WEB試算画面などはシンプルで分かりやすい。ネット加入ではないが(火災保険はほとんどネット加入できない)、電話の後に郵送で契約できる。自分で調べて加入したい人に向いている。

■THE すまいの保険(損害保険ジャパン日本興亜)

複数のプランから選択する火災保険。6プランあるので比較的補償の選択がしやすく、免責金額もスリムタイプ以外は細分化されている。

評価済保険を導入しているため、建物が古くなっても全額補償(事故の際に改めて評価し直さない)される。地震火災特約で、地震等による火災の補償を拡充できる。

■住宅総合保険(Chubb(チャブ)損害保険)

旧エース損害保険。自由化前からの共通商品である住宅総合保険がベースの火災保険。ここにマイホームエース及びマイホームエースゴールドを足して補償を充実させる。補償を拡充させていくので、補償を削除することはできない。

■トータルアシスト住まいの保険(東京海上日動火災保険)

別商品の生損保一体型の「超保険」は地震災害の補償を100%にできる補償を付帯可能。プランは3つから選ぶので細かい補償の取捨選択はできないが、水災の縮小払いや風災等の免責設定を変更・選択できる。

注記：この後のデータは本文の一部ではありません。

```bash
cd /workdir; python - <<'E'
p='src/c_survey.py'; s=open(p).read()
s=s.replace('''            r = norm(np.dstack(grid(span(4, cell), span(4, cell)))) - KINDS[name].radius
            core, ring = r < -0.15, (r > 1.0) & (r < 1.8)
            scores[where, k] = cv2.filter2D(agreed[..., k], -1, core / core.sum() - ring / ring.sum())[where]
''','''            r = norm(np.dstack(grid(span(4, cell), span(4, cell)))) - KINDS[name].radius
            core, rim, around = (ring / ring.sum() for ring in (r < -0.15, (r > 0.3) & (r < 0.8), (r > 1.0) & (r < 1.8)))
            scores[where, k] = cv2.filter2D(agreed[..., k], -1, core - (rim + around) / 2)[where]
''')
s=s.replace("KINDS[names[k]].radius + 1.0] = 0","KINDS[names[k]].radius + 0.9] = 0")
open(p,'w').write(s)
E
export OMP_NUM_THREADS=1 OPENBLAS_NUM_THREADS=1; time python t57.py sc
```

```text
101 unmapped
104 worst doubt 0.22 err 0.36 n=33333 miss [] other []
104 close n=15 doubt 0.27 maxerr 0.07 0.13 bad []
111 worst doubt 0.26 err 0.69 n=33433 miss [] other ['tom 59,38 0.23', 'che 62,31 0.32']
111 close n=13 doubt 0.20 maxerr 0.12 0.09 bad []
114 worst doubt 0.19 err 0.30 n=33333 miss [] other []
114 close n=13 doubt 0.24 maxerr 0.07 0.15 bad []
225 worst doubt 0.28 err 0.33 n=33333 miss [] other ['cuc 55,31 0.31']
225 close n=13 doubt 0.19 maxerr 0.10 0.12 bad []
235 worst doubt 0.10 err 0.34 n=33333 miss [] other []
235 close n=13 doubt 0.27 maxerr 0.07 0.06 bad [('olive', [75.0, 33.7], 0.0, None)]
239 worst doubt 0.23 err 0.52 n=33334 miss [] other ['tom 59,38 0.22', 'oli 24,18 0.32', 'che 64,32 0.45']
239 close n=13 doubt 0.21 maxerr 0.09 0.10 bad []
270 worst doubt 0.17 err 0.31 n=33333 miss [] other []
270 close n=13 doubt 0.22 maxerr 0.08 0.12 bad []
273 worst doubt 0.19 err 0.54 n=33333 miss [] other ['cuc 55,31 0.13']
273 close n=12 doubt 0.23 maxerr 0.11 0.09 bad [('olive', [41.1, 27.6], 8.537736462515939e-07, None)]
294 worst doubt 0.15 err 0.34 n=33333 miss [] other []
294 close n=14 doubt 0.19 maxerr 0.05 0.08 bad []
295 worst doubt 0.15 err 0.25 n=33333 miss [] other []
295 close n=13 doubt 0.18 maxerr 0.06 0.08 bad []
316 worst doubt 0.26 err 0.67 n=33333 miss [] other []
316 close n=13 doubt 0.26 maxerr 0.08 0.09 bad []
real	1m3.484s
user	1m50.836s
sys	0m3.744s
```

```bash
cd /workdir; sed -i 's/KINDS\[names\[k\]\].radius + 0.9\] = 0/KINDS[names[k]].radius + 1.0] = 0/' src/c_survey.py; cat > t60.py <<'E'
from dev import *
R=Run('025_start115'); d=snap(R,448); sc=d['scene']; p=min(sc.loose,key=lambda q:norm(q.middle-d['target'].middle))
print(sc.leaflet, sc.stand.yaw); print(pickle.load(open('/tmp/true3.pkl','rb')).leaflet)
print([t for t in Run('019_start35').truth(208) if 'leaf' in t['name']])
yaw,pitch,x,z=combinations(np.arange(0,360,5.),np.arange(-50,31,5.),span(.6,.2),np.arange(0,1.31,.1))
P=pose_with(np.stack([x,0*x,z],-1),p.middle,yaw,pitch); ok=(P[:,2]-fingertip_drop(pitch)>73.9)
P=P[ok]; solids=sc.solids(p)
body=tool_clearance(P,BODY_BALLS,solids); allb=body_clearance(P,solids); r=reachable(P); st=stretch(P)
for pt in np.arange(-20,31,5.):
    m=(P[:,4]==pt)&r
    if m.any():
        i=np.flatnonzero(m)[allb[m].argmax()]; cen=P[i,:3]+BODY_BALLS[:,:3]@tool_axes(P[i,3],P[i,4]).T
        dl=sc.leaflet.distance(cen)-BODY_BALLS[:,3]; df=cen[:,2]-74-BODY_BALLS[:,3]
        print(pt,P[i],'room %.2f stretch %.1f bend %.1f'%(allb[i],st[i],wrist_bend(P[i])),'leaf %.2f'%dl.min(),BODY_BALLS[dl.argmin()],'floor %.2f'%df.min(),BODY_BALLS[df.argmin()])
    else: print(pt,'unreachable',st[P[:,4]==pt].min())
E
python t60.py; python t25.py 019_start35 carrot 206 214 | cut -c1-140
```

事故防止アシスト、メディカルアシスト、緊急時助かるアシスト、住まいの選べるアシストという付帯サービスが充実。メディカルアシストは生命保険のセカンドオピニオンサービスで火災保険に付帯されているのは珍しい。

■住宅安心保険(日新火災海上保険)

オールリスクタイプの補償をベースに「風災・雹災・雪災」「水災」「物体の落下・飛来」「水濡れ」「盗難」「破損汚損」等の不要と考える補償を削っていくかたちで補償を選ぶ火災保険。なお免責金額の細かい設定などはできない。

■GK すまいの保険(三井住友海上保険)

ライフスタイルに応じたプランが複数用意されている(パンフレットには3つのプランのみ)火災保険。また補償内容を充実させる特約が多数ある。GKすまいの保険よりもさらに補償を充実させた「GKすまいの保険グランド」も用意されいる。

火災保険は費用保険金や住宅の周辺リスクもチェック

この数年で火災保険にもかなり動きがでてきています。比較表に入りきらないので記載していませんが、各社とも「費用保険金」の補償もかなり違います。補償内容がかなり違うので、単純な保険料のみでは比較しにくい現状もあります。

火災保険の選び方は、まずは自分の住まいの都道府県や所在地の周辺環境、構造などをチェックしてください。そなえるリスクが変わってきます。自然災害のリスクはハザードマップも参考にしてください。

国土交通省ハザードマップポータルサイト 

住まいの保険は保険料が上昇傾向です。負担が大きくなる中で必要な補償、重視する補償の見極めや軽微な損害は自費で負担することも考えておくといいでしょう。